A new analysis by the Indian Space Research Organisation’s (ISRO) Physical Research Laboratory has shown that the Hindu Kush-Himalaya-Tibetan Plateau region has been witnessing an alarming increase in aerosol levels.
Aerosols are tiny solid or liquid particles suspended in air or as a gas.
Aerosols can be natural, such as fog or gas from volcanic eruptions, or artificial, such as smoke from burning fossil fuels.
Aerosol particles are either emitted directly to the atmosphere (primary aerosols) or produced in the atmosphere from precursor gases (secondary aerosols).

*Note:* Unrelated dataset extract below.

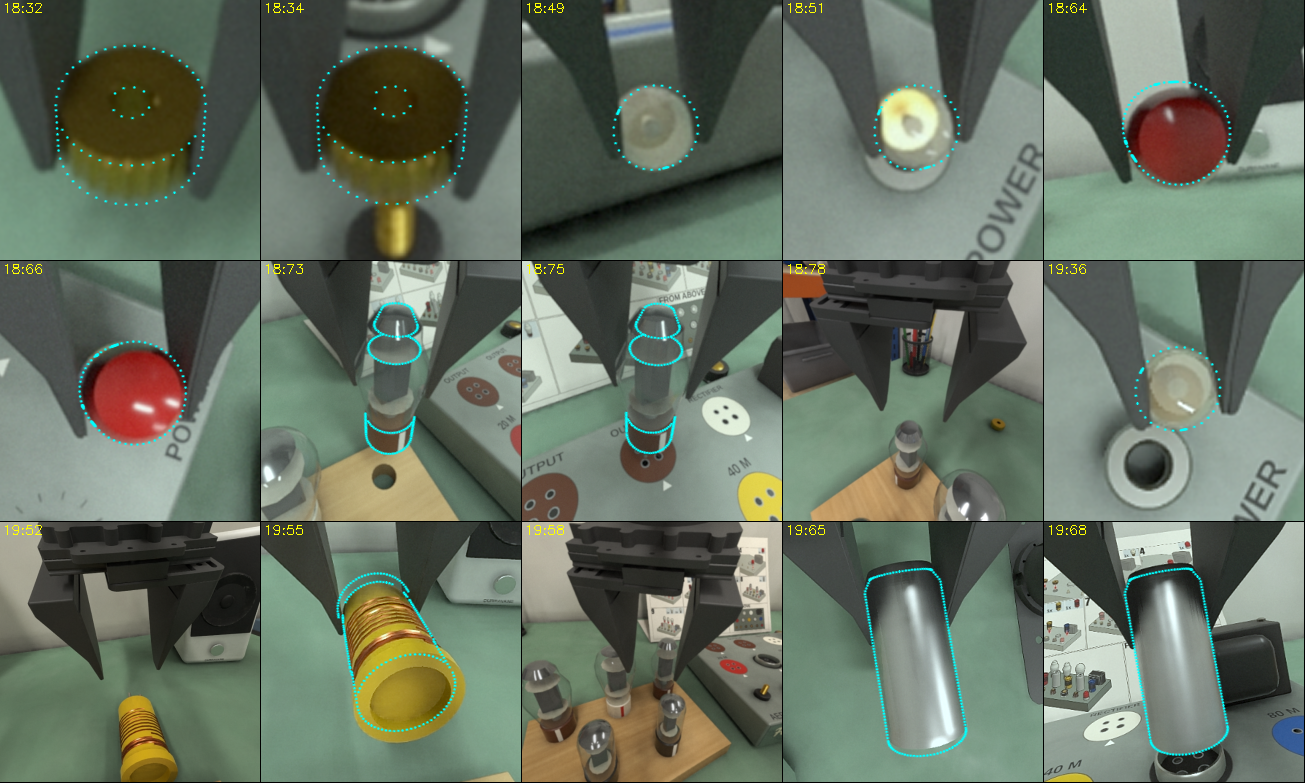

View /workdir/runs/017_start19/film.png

Aerosol particles are tiny, but numerous, and often comprise of a number of inorganic and organic substances.
True aerosol particles range in diameter from a few millimicrometres to about 1 micrometre (equal to 10-4 cm).
Particles with a diameter of less than 0.1 micrometre are sometimes referred to as Aitken nuclei.
Visible forms of atmospheric aerosol plumes include smoke, smog, haze and dust.
Aerosol particles, such as dust, play an important role in the precipitation process, providing the nuclei upon which condensation and freezing take place.
They affect climate by reflecting or absorbing incoming solar radiation and enhancing the brightness, and thus reflectivity, of clouds.